Mechanistic Comparison: SN vs. E
It was noted previously (here) that there were great similarities in SN and E in terms of the starting materials and reagents – both involve a molecule containing a leaving group, and a reagent that is either a nucleophile or a base (it was also noted in the Nucleophilic Substitution chapter that these two share similar properties). So why do some reactions go as substitutions and some as eliminations?
Unfortunately, not even the question can be that simple, let alone the answer! Reactions will not necessarily go 100% substitution, or elimination – they can follow both paths in different quantities. Obviously, some reactions will clearly be one or the other – for example in the substitution by OH– of I– in MeI where there are no β-hydrogens so 1,2- elimination cannot occur.
In the case of SN1 vs. E1, the rate determining step is the same in both cases (formation of a carbocationic intermediate) – from there the reaction may go either way.

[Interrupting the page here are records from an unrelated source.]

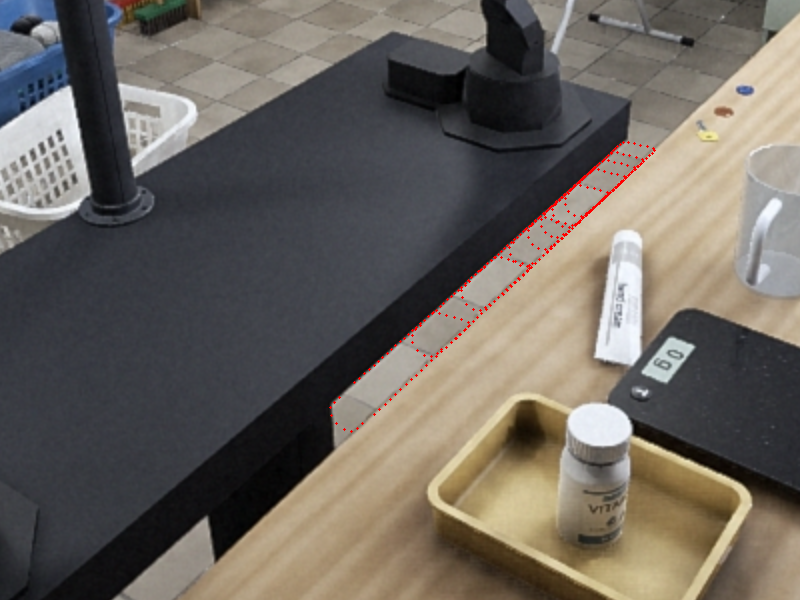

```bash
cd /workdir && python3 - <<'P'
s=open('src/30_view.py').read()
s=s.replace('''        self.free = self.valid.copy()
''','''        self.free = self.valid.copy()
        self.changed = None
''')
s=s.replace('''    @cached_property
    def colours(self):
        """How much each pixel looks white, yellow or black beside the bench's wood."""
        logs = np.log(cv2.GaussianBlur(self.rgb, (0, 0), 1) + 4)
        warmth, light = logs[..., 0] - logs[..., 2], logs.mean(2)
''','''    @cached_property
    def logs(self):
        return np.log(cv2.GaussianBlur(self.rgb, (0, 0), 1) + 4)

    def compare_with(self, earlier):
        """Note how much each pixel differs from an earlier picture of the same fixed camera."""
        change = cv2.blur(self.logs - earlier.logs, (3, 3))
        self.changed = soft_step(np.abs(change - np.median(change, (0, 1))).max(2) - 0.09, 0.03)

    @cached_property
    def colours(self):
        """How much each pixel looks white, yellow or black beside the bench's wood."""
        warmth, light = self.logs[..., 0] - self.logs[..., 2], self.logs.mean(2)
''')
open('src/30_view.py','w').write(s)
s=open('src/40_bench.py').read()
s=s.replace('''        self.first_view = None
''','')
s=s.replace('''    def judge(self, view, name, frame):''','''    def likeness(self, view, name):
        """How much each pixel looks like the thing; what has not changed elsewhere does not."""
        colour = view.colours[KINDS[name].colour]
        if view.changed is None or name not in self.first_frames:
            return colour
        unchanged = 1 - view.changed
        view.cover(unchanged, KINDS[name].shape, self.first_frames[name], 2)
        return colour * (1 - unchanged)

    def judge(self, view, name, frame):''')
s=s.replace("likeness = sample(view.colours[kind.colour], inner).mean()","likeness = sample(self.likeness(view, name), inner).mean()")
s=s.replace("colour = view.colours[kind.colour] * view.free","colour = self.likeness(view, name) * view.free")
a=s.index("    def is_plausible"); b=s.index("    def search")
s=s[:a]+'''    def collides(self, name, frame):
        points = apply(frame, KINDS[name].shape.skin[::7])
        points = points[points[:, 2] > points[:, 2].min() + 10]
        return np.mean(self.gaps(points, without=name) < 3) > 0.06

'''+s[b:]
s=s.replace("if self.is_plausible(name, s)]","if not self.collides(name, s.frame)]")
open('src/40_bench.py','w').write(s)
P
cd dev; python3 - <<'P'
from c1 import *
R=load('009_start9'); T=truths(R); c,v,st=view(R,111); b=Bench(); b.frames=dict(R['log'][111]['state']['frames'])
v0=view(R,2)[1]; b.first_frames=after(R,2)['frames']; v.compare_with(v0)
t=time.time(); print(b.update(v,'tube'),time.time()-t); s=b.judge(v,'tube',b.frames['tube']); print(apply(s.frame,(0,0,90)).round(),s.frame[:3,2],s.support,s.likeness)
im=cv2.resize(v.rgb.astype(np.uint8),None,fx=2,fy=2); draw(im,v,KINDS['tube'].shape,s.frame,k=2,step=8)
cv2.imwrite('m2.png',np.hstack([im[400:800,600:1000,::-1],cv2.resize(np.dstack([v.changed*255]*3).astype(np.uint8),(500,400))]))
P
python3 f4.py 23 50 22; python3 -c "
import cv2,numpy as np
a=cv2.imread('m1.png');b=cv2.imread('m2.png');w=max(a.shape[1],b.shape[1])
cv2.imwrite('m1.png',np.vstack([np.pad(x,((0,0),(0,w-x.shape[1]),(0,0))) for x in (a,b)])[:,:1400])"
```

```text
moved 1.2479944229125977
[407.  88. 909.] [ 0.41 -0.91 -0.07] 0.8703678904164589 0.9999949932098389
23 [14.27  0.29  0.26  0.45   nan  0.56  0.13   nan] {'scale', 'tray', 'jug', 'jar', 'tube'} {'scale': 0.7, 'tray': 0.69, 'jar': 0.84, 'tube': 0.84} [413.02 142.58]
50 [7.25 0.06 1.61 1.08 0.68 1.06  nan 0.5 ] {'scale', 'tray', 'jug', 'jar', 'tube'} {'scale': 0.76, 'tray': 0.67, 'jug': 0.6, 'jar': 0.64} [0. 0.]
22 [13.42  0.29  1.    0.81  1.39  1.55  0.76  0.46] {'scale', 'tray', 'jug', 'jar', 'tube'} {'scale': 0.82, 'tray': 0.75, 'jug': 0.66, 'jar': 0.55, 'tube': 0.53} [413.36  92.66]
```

For SN2 vs. E2, the mechanisms follow different pathways from the start, but still the initial conditions are the same. A compound likely to undergo SN1 will also be likely to undergo E1, rather than E2, and vice versa – so in comparing the two reaction types, we must consider;
i. Which of E1/SN1 will be (or is) preferred.
ii. Which of E2/SN2 will be (or is) preferred.
iii. Whether anything will cause a shift in mechanism from unimolecular to bimolecular, or vice versa – shifting the mechanism does not necessarily leave the ratio of SN:E the same.
The overall products of such reactions can be analysed in terms of the percentage of alkene formed. Of course, similar factors to those which favoured SN1 over SN2 will favour E1/SN1 over E2/SN2 (or vice-versa) because of the mechanistic similarities (need of stabilised cation in the unimolecular process, benefit of not solvating the nucleophilic/basic species in the bimolecular process).
The proportion of elimination will rise as the carbon centres become more substituted – the reasons for this are summarized below;
1. This reflects the increased relative stabilisation of the TS as the number of alkyl groups on the developing double bond increases. In E2 this is clear in the TS – however the TS of E1 has not yet been mentioned, so this is less clear. The TS in question lies between the carbocationic intermediate and the product – so it contains some double bond character and hence favours increased substitution.
2. For E2 the increased steric hindrance towards nucleophilic attack will increase the rate of substitution; in E1 there are two steric benefits – steric hindrance to attack of the positive centre of the intermediate will facilitate deprotonation (elimination) rather than nucleophilic attack, and the centre remains sp2hybridised allowing greater substituent separation rather than returning to sp3 as in SN1. Also, therefore, elimination will be favoured by use of a bulky base (e.g. NEt3 vs. MeO–).
3. A nearby group (such as the phenyl substituent used in earlier elimination examples) able to conjugate to the developing double bond will enhance the elimination rate in both cases.
There is a thermodynamic effect involved too – as the temperature is raised, the proportion of elimination will rise because of the entropy increase inherent in releasing more molecules (substitution starts with two molecules and ends with two; elimination starts with two and ends with three).
This can be seen using the simple equation ΔG = ΔH – TΔS .As DS gets larger, the TΔS term causes ΔG to be more negative.